I heard a weird background swishing noise underneath the sound of my heart beat. I was listening to the borealis. As I stood on the frigid road my optic nerves took pictures of the Northern Lights. It was so quiet that the part of my brain which processes sound picked up signals leaking out from the images. Early explorers in the Arctic Circle reported this experience. (They discovered when they put their hands over their eyes, the sounds went away.)
The Lights are caused by disturbance in the magnetic field of the earth’s poles. Energy generated by solar winds is hurled from the sun at incredibly high speeds. The solar winds get stopped when they hit the magnetic field. Electrons and atoms from the windstorms collide, and that creates the lights.

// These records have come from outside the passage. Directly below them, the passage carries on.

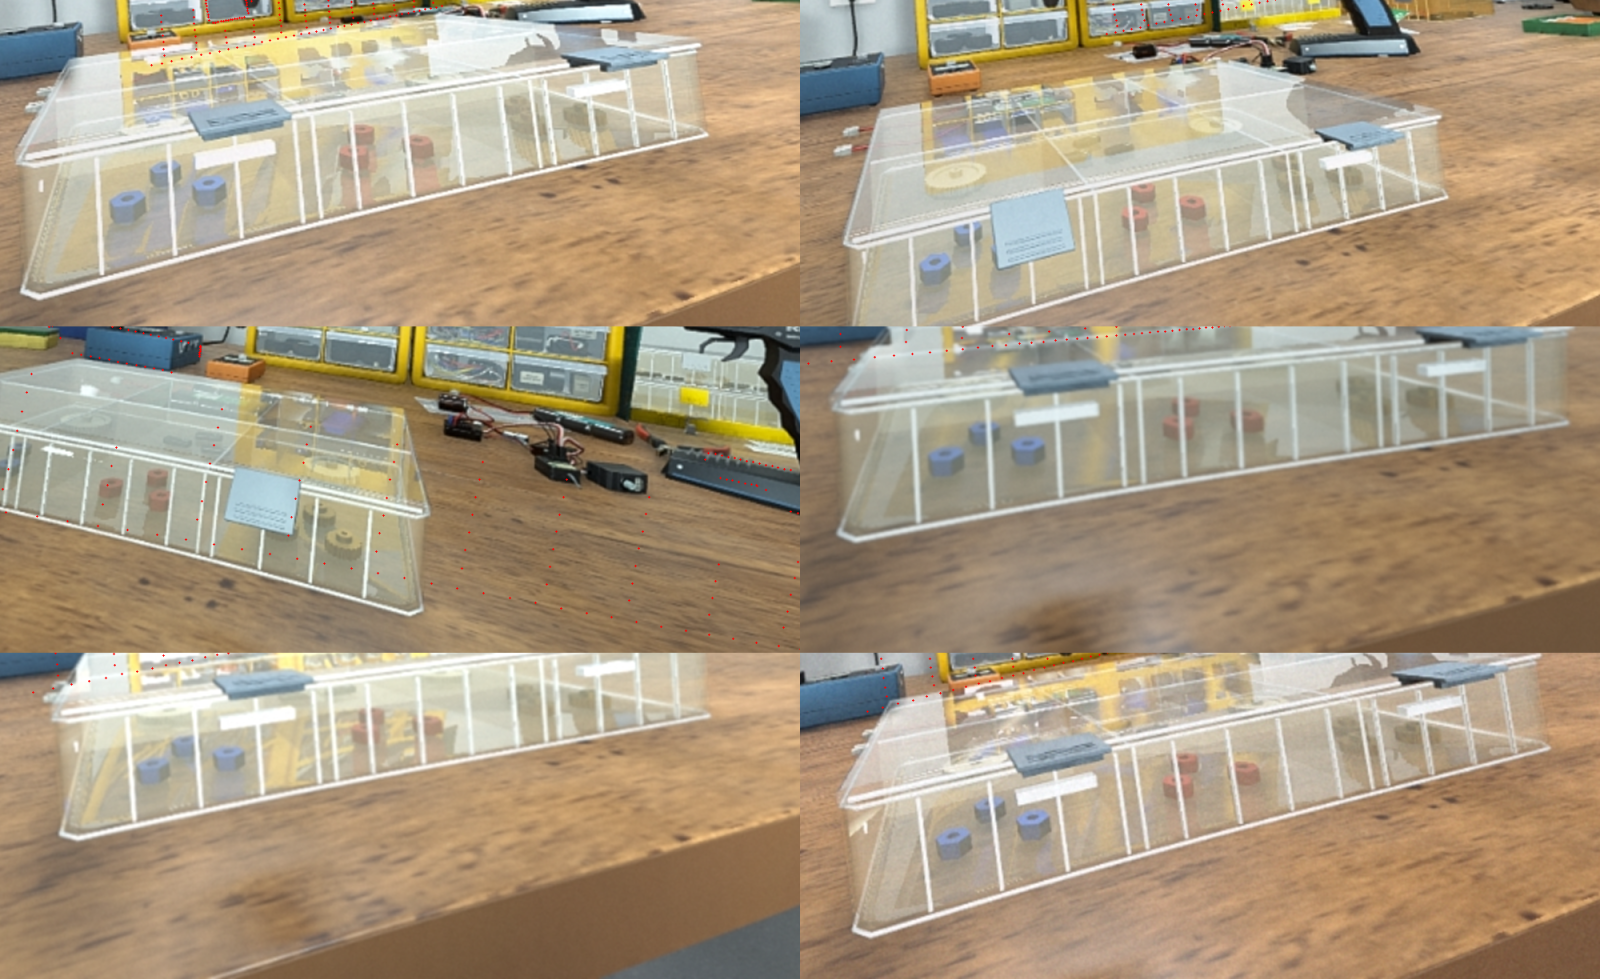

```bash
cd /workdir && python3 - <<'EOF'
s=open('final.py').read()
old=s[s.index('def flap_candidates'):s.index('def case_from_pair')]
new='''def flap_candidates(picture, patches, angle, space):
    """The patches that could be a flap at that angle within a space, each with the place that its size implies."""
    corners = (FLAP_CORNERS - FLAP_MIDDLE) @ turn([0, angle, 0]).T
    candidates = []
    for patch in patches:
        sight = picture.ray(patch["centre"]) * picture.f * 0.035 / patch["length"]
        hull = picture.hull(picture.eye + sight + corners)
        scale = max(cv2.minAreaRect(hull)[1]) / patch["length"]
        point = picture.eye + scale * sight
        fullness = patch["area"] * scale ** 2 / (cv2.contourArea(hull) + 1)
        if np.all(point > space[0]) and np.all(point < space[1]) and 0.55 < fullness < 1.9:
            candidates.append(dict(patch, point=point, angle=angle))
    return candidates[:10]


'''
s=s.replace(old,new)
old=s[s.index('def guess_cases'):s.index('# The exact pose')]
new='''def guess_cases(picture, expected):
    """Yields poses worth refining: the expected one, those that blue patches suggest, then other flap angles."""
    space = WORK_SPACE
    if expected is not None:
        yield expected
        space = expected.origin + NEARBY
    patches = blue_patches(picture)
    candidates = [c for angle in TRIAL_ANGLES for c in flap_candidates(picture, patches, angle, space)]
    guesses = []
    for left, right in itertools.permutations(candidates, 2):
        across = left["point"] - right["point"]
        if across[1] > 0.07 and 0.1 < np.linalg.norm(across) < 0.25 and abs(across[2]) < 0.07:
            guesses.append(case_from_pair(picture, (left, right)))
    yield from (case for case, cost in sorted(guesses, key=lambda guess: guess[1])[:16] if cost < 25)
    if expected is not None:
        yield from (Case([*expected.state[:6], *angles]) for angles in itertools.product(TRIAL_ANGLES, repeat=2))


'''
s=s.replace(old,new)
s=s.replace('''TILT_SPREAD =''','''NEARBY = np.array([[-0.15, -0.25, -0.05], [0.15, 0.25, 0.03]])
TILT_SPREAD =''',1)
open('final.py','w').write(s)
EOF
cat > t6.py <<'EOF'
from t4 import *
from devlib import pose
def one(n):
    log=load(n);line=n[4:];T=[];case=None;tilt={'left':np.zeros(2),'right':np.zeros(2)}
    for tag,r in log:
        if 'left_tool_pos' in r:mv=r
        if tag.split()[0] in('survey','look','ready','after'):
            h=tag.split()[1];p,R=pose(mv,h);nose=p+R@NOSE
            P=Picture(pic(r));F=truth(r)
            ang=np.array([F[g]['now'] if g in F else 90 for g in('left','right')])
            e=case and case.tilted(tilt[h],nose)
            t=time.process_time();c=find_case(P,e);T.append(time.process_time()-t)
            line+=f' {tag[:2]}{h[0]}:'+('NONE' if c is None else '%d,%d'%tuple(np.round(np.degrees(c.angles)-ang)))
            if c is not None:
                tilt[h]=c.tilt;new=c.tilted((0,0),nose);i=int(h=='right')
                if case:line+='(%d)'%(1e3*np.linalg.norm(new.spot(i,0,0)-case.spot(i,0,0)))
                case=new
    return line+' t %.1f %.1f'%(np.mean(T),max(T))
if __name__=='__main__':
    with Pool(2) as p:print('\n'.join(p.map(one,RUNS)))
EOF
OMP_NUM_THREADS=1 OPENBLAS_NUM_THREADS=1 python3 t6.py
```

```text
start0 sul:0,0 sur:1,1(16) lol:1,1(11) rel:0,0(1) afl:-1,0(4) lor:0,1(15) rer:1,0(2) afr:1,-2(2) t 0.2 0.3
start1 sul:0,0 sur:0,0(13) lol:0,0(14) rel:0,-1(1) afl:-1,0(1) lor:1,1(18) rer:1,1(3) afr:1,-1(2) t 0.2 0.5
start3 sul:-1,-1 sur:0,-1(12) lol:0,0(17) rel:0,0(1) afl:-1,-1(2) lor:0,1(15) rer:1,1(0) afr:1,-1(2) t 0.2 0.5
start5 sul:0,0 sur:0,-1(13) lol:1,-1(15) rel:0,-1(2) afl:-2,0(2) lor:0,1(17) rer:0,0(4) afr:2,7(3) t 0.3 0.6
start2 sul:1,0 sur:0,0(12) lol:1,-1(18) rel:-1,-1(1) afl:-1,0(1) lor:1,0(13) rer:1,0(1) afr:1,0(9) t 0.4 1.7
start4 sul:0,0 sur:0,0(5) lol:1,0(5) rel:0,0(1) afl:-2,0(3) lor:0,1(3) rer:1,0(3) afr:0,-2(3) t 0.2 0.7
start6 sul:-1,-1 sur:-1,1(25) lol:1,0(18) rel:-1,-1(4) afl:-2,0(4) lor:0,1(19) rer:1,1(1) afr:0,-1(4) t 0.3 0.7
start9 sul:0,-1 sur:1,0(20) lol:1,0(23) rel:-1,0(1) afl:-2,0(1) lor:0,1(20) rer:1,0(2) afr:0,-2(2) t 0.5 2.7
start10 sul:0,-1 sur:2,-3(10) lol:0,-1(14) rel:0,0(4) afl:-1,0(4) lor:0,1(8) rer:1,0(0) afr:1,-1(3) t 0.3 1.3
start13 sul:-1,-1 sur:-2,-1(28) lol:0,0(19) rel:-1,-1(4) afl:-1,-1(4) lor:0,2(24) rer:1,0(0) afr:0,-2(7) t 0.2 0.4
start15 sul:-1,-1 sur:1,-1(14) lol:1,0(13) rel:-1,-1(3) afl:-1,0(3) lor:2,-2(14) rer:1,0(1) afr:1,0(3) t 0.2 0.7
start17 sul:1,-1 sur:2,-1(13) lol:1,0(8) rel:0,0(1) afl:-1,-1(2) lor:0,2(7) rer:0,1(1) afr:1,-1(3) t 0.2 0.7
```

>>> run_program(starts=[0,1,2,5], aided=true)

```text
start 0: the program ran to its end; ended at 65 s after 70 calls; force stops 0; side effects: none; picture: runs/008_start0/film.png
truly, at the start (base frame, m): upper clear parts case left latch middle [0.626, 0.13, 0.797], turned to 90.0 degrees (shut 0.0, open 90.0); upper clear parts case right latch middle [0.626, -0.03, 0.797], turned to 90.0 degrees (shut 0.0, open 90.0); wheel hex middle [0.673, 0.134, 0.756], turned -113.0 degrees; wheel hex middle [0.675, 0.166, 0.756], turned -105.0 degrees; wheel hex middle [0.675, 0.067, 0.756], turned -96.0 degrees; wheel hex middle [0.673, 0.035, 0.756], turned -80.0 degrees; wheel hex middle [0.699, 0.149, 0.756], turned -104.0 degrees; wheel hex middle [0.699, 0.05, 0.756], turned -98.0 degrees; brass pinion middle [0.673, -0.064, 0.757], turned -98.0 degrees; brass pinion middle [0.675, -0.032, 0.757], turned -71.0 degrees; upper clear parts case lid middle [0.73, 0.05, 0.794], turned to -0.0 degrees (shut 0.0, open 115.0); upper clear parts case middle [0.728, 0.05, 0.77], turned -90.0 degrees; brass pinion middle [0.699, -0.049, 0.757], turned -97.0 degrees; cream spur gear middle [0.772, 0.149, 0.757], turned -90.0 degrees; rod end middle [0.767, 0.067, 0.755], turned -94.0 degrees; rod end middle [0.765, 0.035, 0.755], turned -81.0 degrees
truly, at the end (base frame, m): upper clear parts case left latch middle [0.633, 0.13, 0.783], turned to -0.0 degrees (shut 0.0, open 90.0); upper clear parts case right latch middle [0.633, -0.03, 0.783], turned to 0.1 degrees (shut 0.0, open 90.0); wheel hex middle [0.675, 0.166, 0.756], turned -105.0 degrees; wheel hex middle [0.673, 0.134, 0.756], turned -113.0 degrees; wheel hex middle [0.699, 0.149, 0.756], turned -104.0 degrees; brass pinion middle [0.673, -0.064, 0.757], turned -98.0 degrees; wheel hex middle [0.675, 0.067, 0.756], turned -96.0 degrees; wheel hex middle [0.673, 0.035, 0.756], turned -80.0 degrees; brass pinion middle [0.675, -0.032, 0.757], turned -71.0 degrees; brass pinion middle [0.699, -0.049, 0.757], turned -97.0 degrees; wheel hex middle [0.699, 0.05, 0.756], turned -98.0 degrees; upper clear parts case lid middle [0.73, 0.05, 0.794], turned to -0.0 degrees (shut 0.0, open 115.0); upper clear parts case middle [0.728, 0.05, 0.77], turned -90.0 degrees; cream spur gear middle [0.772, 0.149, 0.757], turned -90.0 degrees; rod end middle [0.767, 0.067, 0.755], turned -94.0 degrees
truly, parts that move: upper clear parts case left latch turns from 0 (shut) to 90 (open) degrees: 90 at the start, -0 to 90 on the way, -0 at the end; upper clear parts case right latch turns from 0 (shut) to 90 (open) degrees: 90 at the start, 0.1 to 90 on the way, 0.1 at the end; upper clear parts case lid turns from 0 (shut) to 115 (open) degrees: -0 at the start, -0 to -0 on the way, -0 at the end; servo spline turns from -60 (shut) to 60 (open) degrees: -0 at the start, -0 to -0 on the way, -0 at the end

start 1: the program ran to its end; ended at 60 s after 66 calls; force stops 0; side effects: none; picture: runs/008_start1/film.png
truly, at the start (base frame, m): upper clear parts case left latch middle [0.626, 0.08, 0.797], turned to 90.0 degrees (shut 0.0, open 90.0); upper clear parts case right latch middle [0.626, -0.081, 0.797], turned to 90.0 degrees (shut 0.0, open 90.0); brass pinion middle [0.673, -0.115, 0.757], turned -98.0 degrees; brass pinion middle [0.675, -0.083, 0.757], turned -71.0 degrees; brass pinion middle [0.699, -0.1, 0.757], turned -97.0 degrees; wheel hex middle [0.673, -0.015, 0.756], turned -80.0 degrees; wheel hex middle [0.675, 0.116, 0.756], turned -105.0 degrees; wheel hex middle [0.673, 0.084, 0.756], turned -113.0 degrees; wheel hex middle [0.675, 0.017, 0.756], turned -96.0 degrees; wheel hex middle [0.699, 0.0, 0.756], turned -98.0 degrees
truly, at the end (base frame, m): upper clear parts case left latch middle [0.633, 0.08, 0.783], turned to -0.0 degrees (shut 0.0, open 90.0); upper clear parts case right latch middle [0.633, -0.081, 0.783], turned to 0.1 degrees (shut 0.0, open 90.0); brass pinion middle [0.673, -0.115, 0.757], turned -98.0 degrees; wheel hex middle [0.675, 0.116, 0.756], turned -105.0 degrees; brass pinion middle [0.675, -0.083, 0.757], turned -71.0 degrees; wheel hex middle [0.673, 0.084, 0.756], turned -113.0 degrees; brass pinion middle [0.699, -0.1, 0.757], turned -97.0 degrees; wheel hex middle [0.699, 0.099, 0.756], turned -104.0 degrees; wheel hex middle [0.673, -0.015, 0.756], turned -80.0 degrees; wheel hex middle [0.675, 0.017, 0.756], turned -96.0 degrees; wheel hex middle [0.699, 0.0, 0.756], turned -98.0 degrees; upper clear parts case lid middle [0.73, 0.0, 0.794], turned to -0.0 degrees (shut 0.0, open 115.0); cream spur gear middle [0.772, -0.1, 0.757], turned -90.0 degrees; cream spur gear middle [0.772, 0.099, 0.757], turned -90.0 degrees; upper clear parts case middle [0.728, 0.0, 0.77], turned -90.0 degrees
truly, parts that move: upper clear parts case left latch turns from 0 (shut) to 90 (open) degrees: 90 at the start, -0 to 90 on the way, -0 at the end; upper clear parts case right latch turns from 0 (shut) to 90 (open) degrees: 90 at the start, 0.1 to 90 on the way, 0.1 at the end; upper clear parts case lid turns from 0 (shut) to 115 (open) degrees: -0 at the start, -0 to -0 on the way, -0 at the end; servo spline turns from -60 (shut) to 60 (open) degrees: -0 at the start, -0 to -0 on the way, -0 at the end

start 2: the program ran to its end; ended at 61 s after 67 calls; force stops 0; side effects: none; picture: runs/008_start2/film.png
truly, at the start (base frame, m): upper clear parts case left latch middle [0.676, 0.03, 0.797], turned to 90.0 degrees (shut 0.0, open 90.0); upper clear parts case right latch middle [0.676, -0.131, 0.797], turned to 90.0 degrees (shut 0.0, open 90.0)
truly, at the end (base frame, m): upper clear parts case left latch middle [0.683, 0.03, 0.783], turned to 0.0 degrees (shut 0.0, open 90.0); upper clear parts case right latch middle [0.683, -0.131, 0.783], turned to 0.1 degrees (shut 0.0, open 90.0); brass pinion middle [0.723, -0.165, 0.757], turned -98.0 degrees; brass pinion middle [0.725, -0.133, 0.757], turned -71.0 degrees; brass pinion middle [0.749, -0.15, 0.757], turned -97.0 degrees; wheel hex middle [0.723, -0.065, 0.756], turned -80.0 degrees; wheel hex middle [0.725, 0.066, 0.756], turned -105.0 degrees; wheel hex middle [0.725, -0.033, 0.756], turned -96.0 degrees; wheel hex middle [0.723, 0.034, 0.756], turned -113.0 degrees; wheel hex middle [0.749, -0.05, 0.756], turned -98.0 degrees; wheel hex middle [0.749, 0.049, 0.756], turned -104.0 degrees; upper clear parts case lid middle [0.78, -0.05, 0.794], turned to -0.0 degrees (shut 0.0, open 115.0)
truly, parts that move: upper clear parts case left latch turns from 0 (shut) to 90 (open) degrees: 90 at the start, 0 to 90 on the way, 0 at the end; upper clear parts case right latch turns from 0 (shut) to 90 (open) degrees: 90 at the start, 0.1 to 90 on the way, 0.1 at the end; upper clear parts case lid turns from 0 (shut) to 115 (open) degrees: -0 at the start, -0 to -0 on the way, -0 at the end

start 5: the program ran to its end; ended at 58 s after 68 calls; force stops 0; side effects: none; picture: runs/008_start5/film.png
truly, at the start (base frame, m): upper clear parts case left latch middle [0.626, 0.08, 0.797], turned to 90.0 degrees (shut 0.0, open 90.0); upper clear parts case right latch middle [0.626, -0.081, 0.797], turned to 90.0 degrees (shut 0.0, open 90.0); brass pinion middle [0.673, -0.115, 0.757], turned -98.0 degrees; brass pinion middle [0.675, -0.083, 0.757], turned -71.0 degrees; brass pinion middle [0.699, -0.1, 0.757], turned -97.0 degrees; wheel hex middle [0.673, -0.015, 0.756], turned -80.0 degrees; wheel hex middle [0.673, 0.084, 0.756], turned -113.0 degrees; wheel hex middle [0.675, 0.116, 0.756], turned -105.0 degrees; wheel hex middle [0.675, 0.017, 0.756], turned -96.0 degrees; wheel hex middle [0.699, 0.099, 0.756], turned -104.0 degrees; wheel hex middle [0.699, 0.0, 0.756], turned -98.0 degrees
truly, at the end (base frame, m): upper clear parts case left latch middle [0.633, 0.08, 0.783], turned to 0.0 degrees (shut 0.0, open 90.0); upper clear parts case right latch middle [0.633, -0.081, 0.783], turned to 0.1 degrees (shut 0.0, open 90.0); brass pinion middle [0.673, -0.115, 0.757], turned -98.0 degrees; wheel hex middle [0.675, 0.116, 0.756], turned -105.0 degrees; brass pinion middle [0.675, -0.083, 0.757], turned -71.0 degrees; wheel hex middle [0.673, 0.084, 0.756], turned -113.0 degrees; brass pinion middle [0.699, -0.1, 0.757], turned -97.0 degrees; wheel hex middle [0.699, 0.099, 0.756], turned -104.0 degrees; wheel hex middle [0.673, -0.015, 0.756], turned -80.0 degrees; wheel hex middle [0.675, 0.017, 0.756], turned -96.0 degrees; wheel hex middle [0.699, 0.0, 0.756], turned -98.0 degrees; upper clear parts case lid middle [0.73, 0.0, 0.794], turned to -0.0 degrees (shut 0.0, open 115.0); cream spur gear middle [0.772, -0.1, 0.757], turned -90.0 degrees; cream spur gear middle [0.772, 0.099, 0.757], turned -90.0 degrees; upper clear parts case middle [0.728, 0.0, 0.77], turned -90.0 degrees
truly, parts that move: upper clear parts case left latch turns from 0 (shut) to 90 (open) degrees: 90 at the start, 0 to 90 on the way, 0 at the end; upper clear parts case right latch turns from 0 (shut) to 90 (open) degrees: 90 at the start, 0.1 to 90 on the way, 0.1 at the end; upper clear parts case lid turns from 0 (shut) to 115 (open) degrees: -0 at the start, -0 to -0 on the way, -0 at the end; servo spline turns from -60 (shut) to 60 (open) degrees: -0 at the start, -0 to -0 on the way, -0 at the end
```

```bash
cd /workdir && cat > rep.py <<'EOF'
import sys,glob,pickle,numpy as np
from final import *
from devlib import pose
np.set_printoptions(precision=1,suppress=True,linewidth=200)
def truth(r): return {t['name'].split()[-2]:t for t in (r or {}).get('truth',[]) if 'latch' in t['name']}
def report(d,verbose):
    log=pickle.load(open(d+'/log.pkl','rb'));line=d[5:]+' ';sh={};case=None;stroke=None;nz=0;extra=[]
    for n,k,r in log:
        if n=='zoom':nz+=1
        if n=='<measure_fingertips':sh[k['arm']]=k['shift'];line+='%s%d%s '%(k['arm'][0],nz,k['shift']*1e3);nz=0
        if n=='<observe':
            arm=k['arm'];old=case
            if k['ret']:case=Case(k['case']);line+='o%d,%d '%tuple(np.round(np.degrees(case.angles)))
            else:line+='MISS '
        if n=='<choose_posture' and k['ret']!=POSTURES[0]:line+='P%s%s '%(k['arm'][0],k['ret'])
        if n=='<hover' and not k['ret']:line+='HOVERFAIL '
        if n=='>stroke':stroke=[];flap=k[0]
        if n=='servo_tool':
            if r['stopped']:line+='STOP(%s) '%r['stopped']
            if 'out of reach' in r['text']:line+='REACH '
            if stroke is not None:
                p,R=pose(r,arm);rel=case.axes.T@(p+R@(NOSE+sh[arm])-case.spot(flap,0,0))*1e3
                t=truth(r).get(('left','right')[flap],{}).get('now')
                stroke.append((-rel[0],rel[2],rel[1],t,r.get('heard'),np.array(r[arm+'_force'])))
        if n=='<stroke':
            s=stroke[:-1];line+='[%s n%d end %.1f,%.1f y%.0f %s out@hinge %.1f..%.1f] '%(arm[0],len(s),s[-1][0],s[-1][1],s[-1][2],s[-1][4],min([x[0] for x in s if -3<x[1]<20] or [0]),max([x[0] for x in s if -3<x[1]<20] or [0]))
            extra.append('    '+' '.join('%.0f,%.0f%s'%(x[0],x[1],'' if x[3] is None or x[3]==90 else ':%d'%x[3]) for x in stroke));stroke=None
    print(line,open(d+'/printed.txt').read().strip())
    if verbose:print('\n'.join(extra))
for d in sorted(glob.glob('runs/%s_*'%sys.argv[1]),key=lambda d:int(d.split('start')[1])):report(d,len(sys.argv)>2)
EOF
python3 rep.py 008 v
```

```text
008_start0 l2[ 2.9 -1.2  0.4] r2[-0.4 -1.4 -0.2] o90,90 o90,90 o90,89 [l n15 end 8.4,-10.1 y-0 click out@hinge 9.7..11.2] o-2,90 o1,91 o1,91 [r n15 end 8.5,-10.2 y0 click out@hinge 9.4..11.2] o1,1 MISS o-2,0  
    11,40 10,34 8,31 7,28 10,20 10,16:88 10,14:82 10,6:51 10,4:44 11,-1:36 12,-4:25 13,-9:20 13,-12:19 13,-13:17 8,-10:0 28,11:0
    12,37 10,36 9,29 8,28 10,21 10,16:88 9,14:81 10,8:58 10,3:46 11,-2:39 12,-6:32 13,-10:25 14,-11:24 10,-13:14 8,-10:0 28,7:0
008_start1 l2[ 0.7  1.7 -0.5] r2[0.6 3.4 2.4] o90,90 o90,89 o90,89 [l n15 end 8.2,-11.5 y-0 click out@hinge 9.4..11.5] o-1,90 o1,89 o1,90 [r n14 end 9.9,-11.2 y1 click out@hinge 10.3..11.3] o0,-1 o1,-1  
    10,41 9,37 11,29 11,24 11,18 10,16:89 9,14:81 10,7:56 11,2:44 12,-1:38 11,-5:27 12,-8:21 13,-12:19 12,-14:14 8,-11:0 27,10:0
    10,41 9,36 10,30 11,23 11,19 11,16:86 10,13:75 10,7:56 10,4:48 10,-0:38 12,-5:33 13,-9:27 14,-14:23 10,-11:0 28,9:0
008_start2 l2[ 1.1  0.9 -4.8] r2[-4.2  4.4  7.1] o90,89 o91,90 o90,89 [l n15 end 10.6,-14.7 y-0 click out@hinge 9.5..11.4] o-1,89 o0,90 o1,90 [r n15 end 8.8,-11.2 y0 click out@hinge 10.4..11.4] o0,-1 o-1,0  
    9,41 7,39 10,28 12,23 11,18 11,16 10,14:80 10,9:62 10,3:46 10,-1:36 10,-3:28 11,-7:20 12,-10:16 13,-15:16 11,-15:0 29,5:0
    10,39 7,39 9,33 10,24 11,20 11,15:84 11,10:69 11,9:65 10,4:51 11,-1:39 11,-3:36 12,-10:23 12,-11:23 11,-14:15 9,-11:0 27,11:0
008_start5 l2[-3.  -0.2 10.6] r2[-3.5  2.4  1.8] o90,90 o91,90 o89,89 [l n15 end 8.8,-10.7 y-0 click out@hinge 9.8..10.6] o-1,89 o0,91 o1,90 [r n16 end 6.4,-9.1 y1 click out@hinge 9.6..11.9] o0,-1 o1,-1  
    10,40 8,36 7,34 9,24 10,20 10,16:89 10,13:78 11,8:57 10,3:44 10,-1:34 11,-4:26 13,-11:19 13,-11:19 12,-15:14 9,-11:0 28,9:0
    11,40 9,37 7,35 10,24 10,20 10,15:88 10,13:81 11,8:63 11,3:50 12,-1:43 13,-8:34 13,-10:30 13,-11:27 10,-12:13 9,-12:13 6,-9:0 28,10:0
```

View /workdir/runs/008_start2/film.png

In some parts of Sweden and Norway, people earlier described the aurora borealis as the reflection of Silleblixt, millions of herring swimming in the sea. The Eskimos have a legend about the Northern Lights. They think the aurora borealis lights up the trail of the afterlife. This is a dangerous, narrow path that souls must take when they leave dead bodies and head to heaven.
Some cultures mention the lights as dancers in the heavens. Scotsmen call the Northern Lights ‘Merry Dancers’. In the Middle Ages, if people saw the Northern Lights and they contained red, it meant a war was starting somewhere in the world. The red color was death and the blood being spilled in battles. I just saw different shades of white lights and no other colors in the spectrum. And I definitely thought they were alive, like dancers.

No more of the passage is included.